VA Destroyed Records to Reduce Backlog- Disputed!

VA Destroyed Records to Reduce Backlog- Disputed!

Summary of eRumor:

This is a forwarded email that alleged that the Veterans Administration  (VA) destroyed old records of pending tests and procedures to reduce their backlog.
 

The Truth:

A former VA employee said that in an operation called “System Redesign” that “employees of the Department of Veterans Affairs (VA) destroyed veterans’ medical files in a systematic attempt to eliminate backlogged veteran medical exam requests.”  This according to a February 24, 2014 article by the Daily Caller who obtained recorded audio of an internal meeting of VA officials in Los Angeles, California.

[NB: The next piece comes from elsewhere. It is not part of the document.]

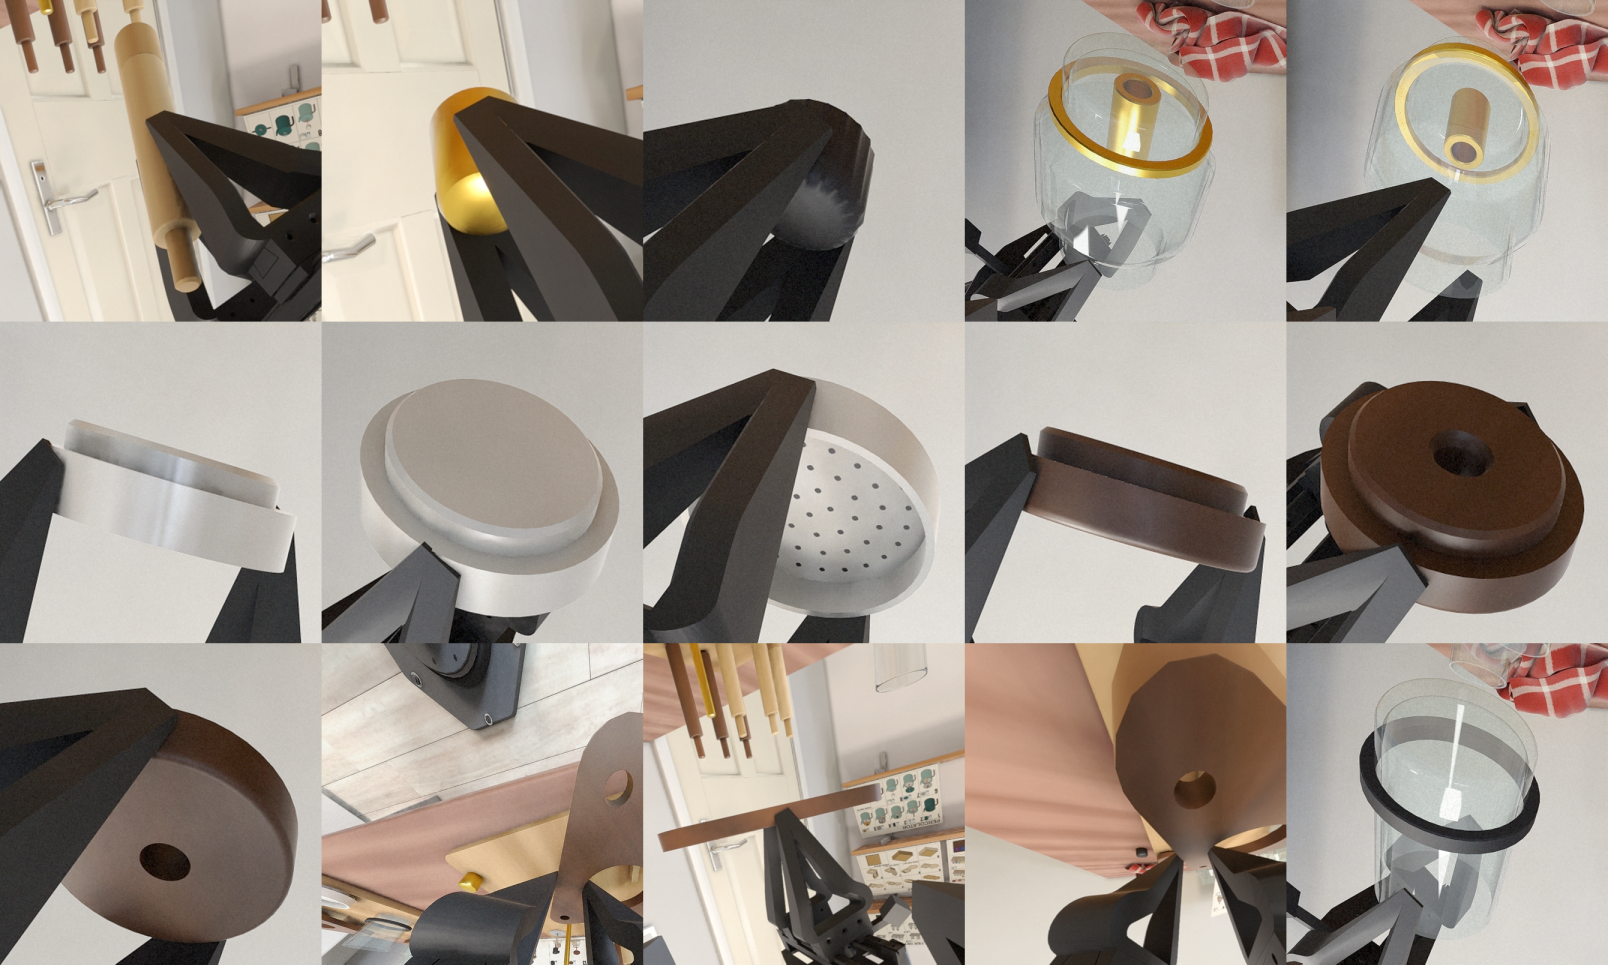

According to the audio, this facility was getting more than 3000 requests a month for exams but only had the resources to accommodate 800 requests in a 30 day period.   The unfulfilled requests would roll over to the following month, which resulted in a gigantic backlog.

Former Marine veteran, Oliver Mitchell, used to be employed as a patient services assistant at the Veterans Administration in Los Angeles.  He told The Daily Caller that some patients had been waiting for exams for periods ranging from six to nine months and by the year 2008 the VA “didn’t know how to address the issue.”   Mitchell added, “The waiting list counts against the hospitals efficiency. The longer the veteran waits for an exam that counts against the hospital as far as productivity is concerned.”

Mitchell told the Daily Caller that “VA Greater Los Angeles Radiology department chief Dr. Suzie El-Saden initiated an ‘ongoing discussion in the department’ to cancel exam requests and destroy veterans’ medical files so that no record of the exam requests would exist, thus reducing the backlog.”

The Daily Caller said that Mitchell was transferred to another department and eventually lost his job after he “tried to blow the whistle on the scheme.”

According to a February 26, 2014 article by Military Times, the VA denied the allegations and Robert Petzel, VA’s undersecretary for health, told the Military Times that the Daily Caller report was “’scurrilous’ and confused.”   In a House Veterans’ Affairs Committee hearing Petzel told lawmakers that “This was a carefully thought out review.”   Saying that nobody was denied any care, Petzel said, “There was no attempt to eliminate records.” 

The audio of the meeting was posted on YouTube and can be heard by clicking here>  Play the audio

The Los Angeles VA may have not been the only facility accused of destroying backlogged records.   According to an October 31, 2008 article by U.S. News, 41 regional VA offices had scheduled 500 documents for destruction.   The article said that investigators were unsure of how long the the VA had been doing this and “how many veterans may have been affected.”